Поскольку блага, приносимые выходом за пределы пространства и времени, столь непостижимы, нас не влечёт идея осознать их во всей полноте. Мы слишком привыкли к миру, зависимому от времени и пространства, чтобы прилагать усилия для достижения столь эфемерного и неосязаемого вознаграждения. Для нас легче понять тот аспект просветления, который предполагает выход за пределы эмоционального деления на хорошее и плохое, удовольствия и боль, одобрение и неодобрение, а также других двойственных эмоций. Наша уверенность в пространстве и времени понятна – ведь они очень важны для нас сейчас, однако другие понятия и подразделения бесполезны до абсурдности. Двойственность настолько сбила нас с толку, что мы ежегодно тратим миллионы долларов на уход за своей внешностью. Если бы мы блуждали в одиночестве по пустыне, не было бы никакого смысла выглядеть сногсшибательно, а потому очевидно, что мы хотим хорошо выглядеть для других, чтобы привлекать их, соперничать с ними, превзойти их или быть принятыми ими. Когда кто-то говорит: «О, у тебя красивые ноги», мы трепещем от волнения и продолжаем прихорашиваться и жадно ловить комплименты. Эти комплименты словно мёд на лезвии острого ножа.

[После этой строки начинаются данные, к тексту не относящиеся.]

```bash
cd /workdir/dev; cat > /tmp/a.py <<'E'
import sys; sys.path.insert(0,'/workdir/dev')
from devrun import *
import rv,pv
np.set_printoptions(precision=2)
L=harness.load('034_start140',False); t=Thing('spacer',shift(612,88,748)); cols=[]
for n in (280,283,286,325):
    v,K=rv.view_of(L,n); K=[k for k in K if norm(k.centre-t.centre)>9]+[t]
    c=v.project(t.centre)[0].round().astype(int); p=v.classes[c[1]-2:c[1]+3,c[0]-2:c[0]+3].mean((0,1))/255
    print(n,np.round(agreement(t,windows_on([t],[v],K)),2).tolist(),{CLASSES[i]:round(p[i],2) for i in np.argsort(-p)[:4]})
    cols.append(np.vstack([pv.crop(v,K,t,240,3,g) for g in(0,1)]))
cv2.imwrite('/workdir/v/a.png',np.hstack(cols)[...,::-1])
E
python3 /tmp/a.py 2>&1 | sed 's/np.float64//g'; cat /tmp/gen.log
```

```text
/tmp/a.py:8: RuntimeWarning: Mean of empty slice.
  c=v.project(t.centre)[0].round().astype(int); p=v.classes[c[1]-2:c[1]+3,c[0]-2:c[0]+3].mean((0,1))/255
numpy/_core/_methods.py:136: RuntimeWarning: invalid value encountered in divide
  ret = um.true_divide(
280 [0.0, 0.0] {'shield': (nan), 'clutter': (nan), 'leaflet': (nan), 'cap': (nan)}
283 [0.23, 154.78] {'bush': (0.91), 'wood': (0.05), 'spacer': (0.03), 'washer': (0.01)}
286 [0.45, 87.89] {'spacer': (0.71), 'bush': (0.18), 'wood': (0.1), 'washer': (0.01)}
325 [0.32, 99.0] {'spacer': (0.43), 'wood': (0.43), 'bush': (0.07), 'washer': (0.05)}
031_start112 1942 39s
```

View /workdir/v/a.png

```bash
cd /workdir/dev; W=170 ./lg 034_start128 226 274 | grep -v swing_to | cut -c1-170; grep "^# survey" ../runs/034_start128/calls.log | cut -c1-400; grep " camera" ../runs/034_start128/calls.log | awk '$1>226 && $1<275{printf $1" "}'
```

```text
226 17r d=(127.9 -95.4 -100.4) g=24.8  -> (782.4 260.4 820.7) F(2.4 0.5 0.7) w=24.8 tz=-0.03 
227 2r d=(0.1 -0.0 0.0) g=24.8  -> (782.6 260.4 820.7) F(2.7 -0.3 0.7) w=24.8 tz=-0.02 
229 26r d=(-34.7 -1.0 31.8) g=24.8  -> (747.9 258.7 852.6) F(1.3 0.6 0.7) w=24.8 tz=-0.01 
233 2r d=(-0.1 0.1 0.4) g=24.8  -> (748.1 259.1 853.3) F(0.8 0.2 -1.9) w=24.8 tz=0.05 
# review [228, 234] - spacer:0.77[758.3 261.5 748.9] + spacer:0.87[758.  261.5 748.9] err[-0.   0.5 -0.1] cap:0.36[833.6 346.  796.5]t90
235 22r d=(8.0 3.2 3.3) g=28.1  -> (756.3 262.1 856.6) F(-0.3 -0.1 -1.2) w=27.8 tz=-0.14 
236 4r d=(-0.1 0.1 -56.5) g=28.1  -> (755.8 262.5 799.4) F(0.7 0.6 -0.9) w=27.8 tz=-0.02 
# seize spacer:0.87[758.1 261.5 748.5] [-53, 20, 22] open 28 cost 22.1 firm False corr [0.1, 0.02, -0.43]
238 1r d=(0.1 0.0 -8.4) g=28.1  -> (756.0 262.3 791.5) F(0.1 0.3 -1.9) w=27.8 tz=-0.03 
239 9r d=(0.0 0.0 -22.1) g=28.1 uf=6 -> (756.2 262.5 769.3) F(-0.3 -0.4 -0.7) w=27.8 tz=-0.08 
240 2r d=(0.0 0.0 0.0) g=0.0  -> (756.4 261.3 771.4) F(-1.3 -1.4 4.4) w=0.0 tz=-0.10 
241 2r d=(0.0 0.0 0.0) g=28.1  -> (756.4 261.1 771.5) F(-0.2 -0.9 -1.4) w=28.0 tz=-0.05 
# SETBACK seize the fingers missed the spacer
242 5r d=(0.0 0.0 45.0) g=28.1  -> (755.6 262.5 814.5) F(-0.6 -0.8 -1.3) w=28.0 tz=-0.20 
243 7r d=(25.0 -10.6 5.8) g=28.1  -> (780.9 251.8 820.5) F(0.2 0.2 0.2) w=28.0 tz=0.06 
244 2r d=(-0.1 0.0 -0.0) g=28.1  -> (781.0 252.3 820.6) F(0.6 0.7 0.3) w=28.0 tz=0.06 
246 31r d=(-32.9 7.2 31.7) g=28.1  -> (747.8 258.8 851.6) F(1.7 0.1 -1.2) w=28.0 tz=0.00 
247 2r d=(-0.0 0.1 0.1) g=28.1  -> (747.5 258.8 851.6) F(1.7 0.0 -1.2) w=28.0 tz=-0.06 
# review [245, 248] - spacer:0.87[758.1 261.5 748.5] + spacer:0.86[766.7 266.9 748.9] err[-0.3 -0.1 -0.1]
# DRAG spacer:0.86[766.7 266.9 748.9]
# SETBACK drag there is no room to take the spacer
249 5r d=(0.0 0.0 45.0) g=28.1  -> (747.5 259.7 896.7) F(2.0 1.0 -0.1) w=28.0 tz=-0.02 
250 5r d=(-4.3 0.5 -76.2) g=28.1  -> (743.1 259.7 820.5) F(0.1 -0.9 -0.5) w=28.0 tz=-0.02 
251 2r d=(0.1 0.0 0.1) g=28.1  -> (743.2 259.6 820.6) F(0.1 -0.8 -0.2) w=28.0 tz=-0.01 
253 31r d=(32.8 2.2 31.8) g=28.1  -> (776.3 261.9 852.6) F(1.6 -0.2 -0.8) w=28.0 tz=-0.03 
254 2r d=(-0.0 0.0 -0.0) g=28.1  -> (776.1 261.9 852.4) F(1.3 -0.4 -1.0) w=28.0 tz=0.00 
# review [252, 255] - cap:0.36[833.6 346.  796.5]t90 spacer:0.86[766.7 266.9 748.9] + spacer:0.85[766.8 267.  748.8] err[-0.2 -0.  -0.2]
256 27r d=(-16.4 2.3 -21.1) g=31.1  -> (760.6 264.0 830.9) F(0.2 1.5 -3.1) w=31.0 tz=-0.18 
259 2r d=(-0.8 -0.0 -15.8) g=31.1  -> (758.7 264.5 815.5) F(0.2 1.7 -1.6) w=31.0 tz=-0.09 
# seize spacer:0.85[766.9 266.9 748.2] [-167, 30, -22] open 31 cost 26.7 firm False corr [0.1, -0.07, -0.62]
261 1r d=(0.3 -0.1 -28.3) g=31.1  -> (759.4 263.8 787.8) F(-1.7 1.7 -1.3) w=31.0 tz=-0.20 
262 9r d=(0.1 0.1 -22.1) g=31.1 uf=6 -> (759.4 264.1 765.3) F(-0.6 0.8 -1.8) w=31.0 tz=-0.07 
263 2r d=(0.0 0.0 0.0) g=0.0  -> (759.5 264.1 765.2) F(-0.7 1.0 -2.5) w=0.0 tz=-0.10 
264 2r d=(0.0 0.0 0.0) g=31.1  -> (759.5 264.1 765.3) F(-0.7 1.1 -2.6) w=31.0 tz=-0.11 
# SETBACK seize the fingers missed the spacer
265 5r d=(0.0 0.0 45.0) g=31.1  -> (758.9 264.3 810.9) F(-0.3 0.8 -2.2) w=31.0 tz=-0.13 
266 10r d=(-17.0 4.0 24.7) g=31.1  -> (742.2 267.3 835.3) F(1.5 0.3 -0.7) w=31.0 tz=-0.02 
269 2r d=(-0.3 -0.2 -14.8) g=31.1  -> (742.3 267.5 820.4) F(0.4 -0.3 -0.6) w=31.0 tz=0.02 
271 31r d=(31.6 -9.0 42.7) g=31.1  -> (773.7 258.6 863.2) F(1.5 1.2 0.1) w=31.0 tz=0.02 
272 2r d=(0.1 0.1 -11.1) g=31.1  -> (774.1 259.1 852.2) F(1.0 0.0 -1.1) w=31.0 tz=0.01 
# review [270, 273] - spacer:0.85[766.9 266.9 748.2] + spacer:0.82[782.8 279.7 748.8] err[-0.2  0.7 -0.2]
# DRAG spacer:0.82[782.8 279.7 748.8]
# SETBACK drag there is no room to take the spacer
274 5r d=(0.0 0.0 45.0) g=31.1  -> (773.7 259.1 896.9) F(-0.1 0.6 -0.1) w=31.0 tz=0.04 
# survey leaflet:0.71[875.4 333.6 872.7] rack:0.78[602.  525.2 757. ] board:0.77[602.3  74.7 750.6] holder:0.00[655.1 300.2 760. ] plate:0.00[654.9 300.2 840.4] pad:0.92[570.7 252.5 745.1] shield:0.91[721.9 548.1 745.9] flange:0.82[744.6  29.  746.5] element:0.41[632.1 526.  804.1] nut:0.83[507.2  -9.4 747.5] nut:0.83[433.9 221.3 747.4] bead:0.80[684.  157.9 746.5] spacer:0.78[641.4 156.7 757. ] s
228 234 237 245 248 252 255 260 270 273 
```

Многие из нас настолько привязаны к собственным представлениям о красоте, что мы не понимаем: то, что привлекательно для нас, может отталкивать других. Мы становимся жертвами собственных предрассудков и своего тщеславия. Наше тщеславие кормит мощную индустрию косметологии, которая создаёт существенную долю причин и условий, в буквальном смысле разрушающих окружающую среду. Если мы получаем большую похвалу, приправленную щепоткой критики, то всё своё внимание мы обращаем на критику. Из-за нашей неутолимой потребности выслушивать похвалы, комплименты принимаются как нечто само собой разумеющееся. Тот, кто желает бесконечных похвал и внимания к себе, похож на бабочку, пытающуюся долететь до края неба.
Никаких категорий, никаких концепций, никаких оков
Вместе с такими условными понятиями, как время и пространство, Будда отбросил все тонкие эмоциональные двойственные различения. Похвалу он не предпочитал осуждению, приобретение – потере, славу – безвестности. Он не пребывал ни во власти оптимизма, ни под гнётом пессимизма. Одно не имело для него большей привлекательности и не требовало вложения большей энергии, чем другое. Представьте, что вы больше не поддаётесь на похвалы или нападки, воспринимая их так, как это делал Будда, – просто как звуки, как эхо. Или же вы слушаете их так, как слушали бы на смертном ложе. В этом случае, возможно, нам немного приятно выслушивать от тех, кого любим, какие мы прекрасные и замечательные, но в то же время в нас не возникает ни привязанности, ни бурных эмоций по этому поводу. Мы больше не цепляемся за слова и мнения. Представьте, что мы стали выше взяток и других вещей такого рода, потому что любые мирские искушения кажутся совершен но чуждыми и неинтересными для нас, как листья салата для тигра. Если бы нас было невозможно подкупить похвалами или расстроить грубыми нападками, мы обрели бы невероятную силу. Мы были бы необыкновенно свободными, для нас потеряли бы смысл надежды и страхи, пот и кровь, вспышки эмоций. Наконец-то мы смогли бы действительно воплотить на практике формулу «мне плевать»[4]. Не гоняясь за тем, чего жаждут другие, и не избегая того, что они отвергают, мы смогли бы ценить то, что имеем в данный момент. Большую часть времени мы пытаемся продлить то, что нам нравится, мечтаем заменить его в будущем на что-то лучшее или увязаем в прошлом, предаваясь воспоминаниям о более счастливых временах. По иронии мы никогда по-настоящему не ценили то событие, о котором теперь вспоминаем с ностальгией, потому что тогда были слишком заняты своими надеждами и страхами.
Мы словно дети на морском берегу, занятые строительством песочных замков, а возвышенные существа подобны взрослым, наблюдающим за нами, сидя под зонтиком. Дети восхищаются своими творениями, дерутся за ракушки и совки, пугаются накатывающих волн. Они испытывают все возможные эмоции. А взрослые лежат рядом, потягивают кокосовый коктейль и наблюдают: они не оценивают эти песочные замки, не гордятся, если какой-то из них красивее других, не злятся и не горюют, если кто-то случайно наступит на башню. Драматизм происходящего не захватывает их так, как он захватывает детей. Какого же ещё просветления можно желать?